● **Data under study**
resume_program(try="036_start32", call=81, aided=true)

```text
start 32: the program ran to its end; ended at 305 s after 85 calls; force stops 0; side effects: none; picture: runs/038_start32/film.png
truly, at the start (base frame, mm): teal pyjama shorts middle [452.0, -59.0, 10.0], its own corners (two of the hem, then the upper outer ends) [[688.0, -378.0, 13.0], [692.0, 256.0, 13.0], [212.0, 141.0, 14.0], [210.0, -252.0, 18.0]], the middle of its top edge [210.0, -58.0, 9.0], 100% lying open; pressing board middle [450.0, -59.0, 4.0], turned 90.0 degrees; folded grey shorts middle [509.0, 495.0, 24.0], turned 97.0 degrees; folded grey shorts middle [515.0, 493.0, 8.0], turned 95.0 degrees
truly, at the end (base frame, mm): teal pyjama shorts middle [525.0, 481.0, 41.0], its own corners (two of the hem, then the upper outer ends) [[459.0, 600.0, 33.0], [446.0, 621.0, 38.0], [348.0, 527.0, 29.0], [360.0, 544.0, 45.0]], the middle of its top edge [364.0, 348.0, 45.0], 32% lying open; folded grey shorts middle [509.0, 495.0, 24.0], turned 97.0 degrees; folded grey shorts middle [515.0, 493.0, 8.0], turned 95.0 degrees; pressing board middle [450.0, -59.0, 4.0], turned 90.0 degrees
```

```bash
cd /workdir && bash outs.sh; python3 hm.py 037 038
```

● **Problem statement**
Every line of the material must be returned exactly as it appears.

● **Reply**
resume_program(try="036_start32", call=81, aided=true)

```text
start 32: the program ran to its end; ended at 305 s after 85 calls; force stops 0; side effects: none; picture: runs/038_start32/film.png
truly, at the start (base frame, mm): teal pyjama shorts middle [452.0, -59.0, 10.0], its own corners (two of the hem, then the upper outer ends) [[688.0, -378.0, 13.0], [692.0, 256.0, 13.0], [212.0, 141.0, 14.0], [210.0, -252.0, 18.0]], the middle of its top edge [210.0, -58.0, 9.0], 100% lying open; pressing board middle [450.0, -59.0, 4.0], turned 90.0 degrees; folded grey shorts middle [509.0, 495.0, 24.0], turned 97.0 degrees; folded grey shorts middle [515.0, 493.0, 8.0], turned 95.0 degrees
truly, at the end (base frame, mm): teal pyjama shorts middle [525.0, 481.0, 41.0], its own corners (two of the hem, then the upper outer ends) [[459.0, 600.0, 33.0], [446.0, 621.0, 38.0], [348.0, 527.0, 29.0], [360.0, 544.0, 45.0]], the middle of its top edge [364.0, 348.0, 45.0], 32% lying open; folded grey shorts middle [509.0, 495.0, 24.0], turned 97.0 degrees; folded grey shorts middle [515.0, 493.0, 8.0], turned 95.0 degrees; pressing board middle [450.0, -59.0, 4.0], turned 90.0 degrees
```

```bash
cd /workdir && bash outs.sh; python3 hm.py 037 038
```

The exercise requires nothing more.